The villages consist of a collection of small wooden huts with dirt floors, each with its own storage of rice, and yards full of pigs, chickens, dogs and children who would follow us, shrieking with delight each time we tried to speak. The only bathroom is in the woods, and the pigs are happy to clean up after you. 

Laotians are very reserved—tribal people in particular—and often we could see women peeking out at us from their doorways.  They wear fabulous costumes embroidered with colorful beads, electric pink stitching and old French coins.  They dislike being photographed, so we have almost no pictures.  

Here’s one I found online that’s very similar. (Photo Credit: Loic Brohard) 

 

Each night, we slept in the chief’s house and ate dinners of curious pickled vegetables, egg, and once, dried squirrel (ask the vegetarian how it tasted), washed down with shots of Lao-Lao, the local rice whisky.

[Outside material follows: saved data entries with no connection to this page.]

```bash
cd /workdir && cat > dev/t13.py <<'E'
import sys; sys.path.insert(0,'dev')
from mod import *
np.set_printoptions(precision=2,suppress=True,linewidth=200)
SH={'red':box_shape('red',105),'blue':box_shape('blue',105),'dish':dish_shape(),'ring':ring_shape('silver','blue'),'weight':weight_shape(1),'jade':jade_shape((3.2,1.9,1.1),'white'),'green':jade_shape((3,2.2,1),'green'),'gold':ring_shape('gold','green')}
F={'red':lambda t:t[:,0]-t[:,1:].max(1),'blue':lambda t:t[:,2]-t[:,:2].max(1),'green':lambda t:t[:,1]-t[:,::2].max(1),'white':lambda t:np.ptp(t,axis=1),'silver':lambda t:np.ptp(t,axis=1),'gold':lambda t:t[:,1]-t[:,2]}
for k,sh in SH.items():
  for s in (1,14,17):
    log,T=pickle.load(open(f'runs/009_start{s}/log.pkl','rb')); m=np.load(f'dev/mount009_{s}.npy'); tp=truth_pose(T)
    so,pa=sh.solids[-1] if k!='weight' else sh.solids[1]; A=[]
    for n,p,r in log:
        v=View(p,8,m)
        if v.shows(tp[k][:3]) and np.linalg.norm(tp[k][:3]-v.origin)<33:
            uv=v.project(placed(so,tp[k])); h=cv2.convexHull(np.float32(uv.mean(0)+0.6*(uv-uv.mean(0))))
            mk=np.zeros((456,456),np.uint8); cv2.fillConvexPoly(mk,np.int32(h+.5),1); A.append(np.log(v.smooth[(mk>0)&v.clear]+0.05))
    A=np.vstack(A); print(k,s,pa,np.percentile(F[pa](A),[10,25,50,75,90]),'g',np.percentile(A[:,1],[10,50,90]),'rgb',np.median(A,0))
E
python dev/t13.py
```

Since there’s no electricity, the meals were eaten and prepared with headlamps, which the women wear over their glorious headpieces.  After making dinner, however, the women eat with their children at a table that’s separate from ours; they wash up while thier husbands smoke and drink whisky, and wake up first in the morning to prepare breakfast over the fire.  At the first house, the wife barely acknowledged us, and my only impression of her was in shadow, standing bent over the fire with a baby tied to her back and a conical headpiece.  Her hunched silhouette made her seem like a being from another world.

The second family we stayed with, however, was much more friendly.  They spoke with us, pointing and giggling; the Chief drank Lao-Lao and rocked his grandson to sleep in his arms, and his mother, an old Akha woman whose elaborate dress compensated for her lack of teeth stroked her granddaughter’s hair as she grew drowsy by the smoky fire.  I watched the Chief’s wife bind her long, black hair, wrapping it in layer after layer of black cloth, building a temple on the top of her head.  

On the second day, Ethan and I walked through the village and tried to play with the children— they were a rambunctious lot, and after some time we hit a wall in our communication with them.  Ethan had an idea: he wanted to try singing to them, to see if they’d join us or perhaps sing some songs in their language.  After all, isn’t music the universal language?  

Most people who know me will guess that I hated this idea.  But I stayed, squirming, while he sang the first few stanzas of an American folk song, and watched as they quieted and gathered near us, and seemed to want him to continue when he’d run out of words.  He tried another, and then I sang with him— these were bits of songs, because neither of us can remember lyrics very well.  We did 60’s folk songs, some Rolling Stones, Simon and Garfunkel, finally moving on to Christmas Carols out of desperation. And as our voices grew more confident, something incredible happened: people from the village—even the women—started coming out of their houses and gathering around us to listen.  I looked up, and we were completely surrounded.  At first it was unclear whether they actually liked it, or whether we were just more interesting than feeding the pigs, but presently one older woman who had been standing there for several minutes shushed the young boys, who had started making noise again.  Then she looked at me and gave me a thumbs-up, and continued to watch us intently.  It was one of the rare times a woman smiled at me.

Although we were off key and couldn’t remember the words to save our lives, we realized it didn’t matter.  Our self-consciousness faded and we started taking turns: Ethan sang “Cotton Fields,” an old blues song, and I did Silent Night—I couldn’t remember anything else for the life of me.  I remember how surreal it was, hearing my own voice floating out over these faces, all turned toward me.
Bounsy came looking for us, wondering what trouble we’d gotten ourselves into, and laughed and lit a cigarette as we sang one more song.